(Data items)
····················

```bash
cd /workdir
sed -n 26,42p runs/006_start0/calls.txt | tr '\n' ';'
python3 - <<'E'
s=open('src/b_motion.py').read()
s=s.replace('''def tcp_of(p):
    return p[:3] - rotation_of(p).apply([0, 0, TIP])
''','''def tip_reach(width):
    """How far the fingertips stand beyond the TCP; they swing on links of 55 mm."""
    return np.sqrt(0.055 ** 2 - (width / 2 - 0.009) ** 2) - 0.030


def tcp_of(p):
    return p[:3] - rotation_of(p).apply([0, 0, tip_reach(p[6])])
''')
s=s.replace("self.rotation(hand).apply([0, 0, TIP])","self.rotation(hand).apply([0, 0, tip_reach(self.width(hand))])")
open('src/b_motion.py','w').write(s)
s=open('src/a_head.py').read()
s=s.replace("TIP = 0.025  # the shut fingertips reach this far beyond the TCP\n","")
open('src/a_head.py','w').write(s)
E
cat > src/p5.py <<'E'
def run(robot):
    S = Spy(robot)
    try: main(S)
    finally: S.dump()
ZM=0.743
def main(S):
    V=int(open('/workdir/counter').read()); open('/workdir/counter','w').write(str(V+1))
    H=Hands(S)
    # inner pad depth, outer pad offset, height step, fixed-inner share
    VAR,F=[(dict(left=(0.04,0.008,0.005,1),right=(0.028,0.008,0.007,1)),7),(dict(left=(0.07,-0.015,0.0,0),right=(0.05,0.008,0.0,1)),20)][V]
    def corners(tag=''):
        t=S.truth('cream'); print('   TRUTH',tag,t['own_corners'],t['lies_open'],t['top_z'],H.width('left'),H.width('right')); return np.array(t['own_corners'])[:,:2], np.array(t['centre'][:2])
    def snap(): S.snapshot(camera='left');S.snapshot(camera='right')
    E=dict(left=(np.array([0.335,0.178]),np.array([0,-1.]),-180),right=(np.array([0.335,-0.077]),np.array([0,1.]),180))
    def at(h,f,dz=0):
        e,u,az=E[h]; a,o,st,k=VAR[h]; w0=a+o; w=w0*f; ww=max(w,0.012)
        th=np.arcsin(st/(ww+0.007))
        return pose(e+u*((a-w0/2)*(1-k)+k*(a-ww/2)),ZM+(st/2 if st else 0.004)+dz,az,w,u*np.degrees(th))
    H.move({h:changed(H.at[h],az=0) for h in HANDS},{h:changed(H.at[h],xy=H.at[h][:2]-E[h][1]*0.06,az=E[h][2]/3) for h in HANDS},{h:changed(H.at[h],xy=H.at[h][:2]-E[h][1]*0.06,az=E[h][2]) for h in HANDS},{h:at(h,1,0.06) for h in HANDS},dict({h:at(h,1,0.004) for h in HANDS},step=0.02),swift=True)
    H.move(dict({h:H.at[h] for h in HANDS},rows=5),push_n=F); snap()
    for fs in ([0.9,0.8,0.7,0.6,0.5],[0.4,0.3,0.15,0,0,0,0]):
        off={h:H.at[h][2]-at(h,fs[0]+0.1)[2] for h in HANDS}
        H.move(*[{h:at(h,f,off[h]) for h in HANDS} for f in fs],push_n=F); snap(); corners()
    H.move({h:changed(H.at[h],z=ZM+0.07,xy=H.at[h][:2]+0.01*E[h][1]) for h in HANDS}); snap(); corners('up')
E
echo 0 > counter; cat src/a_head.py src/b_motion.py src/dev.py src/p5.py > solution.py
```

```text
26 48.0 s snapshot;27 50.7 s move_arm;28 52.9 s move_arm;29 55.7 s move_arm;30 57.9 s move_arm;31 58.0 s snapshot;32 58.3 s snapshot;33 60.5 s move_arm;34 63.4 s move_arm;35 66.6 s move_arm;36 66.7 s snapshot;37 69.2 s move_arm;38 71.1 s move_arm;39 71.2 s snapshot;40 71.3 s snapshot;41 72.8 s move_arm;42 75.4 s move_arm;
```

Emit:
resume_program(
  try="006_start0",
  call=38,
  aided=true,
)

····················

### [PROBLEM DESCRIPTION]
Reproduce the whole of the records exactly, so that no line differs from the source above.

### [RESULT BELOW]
```bash
cd /workdir
sed -n 26,42p runs/006_start0/calls.txt | tr '\n' ';'
python3 - <<'E'
s=open('src/b_motion.py').read()
s=s.replace('''def tcp_of(p):
    return p[:3] - rotation_of(p).apply([0, 0, TIP])
''','''def tip_reach(width):
    """How far the fingertips stand beyond the TCP; they swing on links of 55 mm."""
    return np.sqrt(0.055 ** 2 - (width / 2 - 0.009) ** 2) - 0.030


def tcp_of(p):
    return p[:3] - rotation_of(p).apply([0, 0, tip_reach(p[6])])
''')
s=s.replace("self.rotation(hand).apply([0, 0, TIP])","self.rotation(hand).apply([0, 0, tip_reach(self.width(hand))])")
open('src/b_motion.py','w').write(s)
s=open('src/a_head.py').read()
s=s.replace("TIP = 0.025  # the shut fingertips reach this far beyond the TCP\n","")
open('src/a_head.py','w').write(s)
E
cat > src/p5.py <<'E'
def run(robot):
    S = Spy(robot)
    try: main(S)
    finally: S.dump()
ZM=0.743
def main(S):
    V=int(open('/workdir/counter').read()); open('/workdir/counter','w').write(str(V+1))
    H=Hands(S)
    # inner pad depth, outer pad offset, height step, fixed-inner share
    VAR,F=[(dict(left=(0.04,0.008,0.005,1),right=(0.028,0.008,0.007,1)),7),(dict(left=(0.07,-0.015,0.0,0),right=(0.05,0.008,0.0,1)),20)][V]
    def corners(tag=''):
        t=S.truth('cream'); print('   TRUTH',tag,t['own_corners'],t['lies_open'],t['top_z'],H.width('left'),H.width('right')); return np.array(t['own_corners'])[:,:2], np.array(t['centre'][:2])
    def snap(): S.snapshot(camera='left');S.snapshot(camera='right')
    E=dict(left=(np.array([0.335,0.178]),np.array([0,-1.]),-180),right=(np.array([0.335,-0.077]),np.array([0,1.]),180))
    def at(h,f,dz=0):
        e,u,az=E[h]; a,o,st,k=VAR[h]; w0=a+o; w=w0*f; ww=max(w,0.012)
        th=np.arcsin(st/(ww+0.007))
        return pose(e+u*((a-w0/2)*(1-k)+k*(a-ww/2)),ZM+(st/2 if st else 0.004)+dz,az,w,u*np.degrees(th))
    H.move({h:changed(H.at[h],az=0) for h in HANDS},{h:changed(H.at[h],xy=H.at[h][:2]-E[h][1]*0.06,az=E[h][2]/3) for h in HANDS},{h:changed(H.at[h],xy=H.at[h][:2]-E[h][1]*0.06,az=E[h][2]) for h in HANDS},{h:at(h,1,0.06) for h in HANDS},dict({h:at(h,1,0.004) for h in HANDS},step=0.02),swift=True)
    H.move(dict({h:H.at[h] for h in HANDS},rows=5),push_n=F); snap()
    for fs in ([0.9,0.8,0.7,0.6,0.5],[0.4,0.3,0.15,0,0,0,0]):
        off={h:H.at[h][2]-at(h,fs[0]+0.1)[2] for h in HANDS}
        H.move(*[{h:at(h,f,off[h]) for h in HANDS} for f in fs],push_n=F); snap(); corners()
    H.move({h:changed(H.at[h],z=ZM+0.07,xy=H.at[h][:2]+0.01*E[h][1]) for h in HANDS}); snap(); corners('up')
E
echo 0 > counter; cat src/a_head.py src/b_motion.py src/dev.py src/p5.py > solution.py
```

```text
26 48.0 s snapshot;27 50.7 s move_arm;28 52.9 s move_arm;29 55.7 s move_arm;30 57.9 s move_arm;31 58.0 s snapshot;32 58.3 s snapshot;33 60.5 s move_arm;34 63.4 s move_arm;35 66.6 s move_arm;36 66.7 s snapshot;37 69.2 s move_arm;38 71.1 s move_arm;39 71.2 s snapshot;40 71.3 s snapshot;41 72.8 s move_arm;42 75.4 s move_arm;
```

Emit:
resume_program(
  try="006_start0",
  call=38,
  aided=true,
)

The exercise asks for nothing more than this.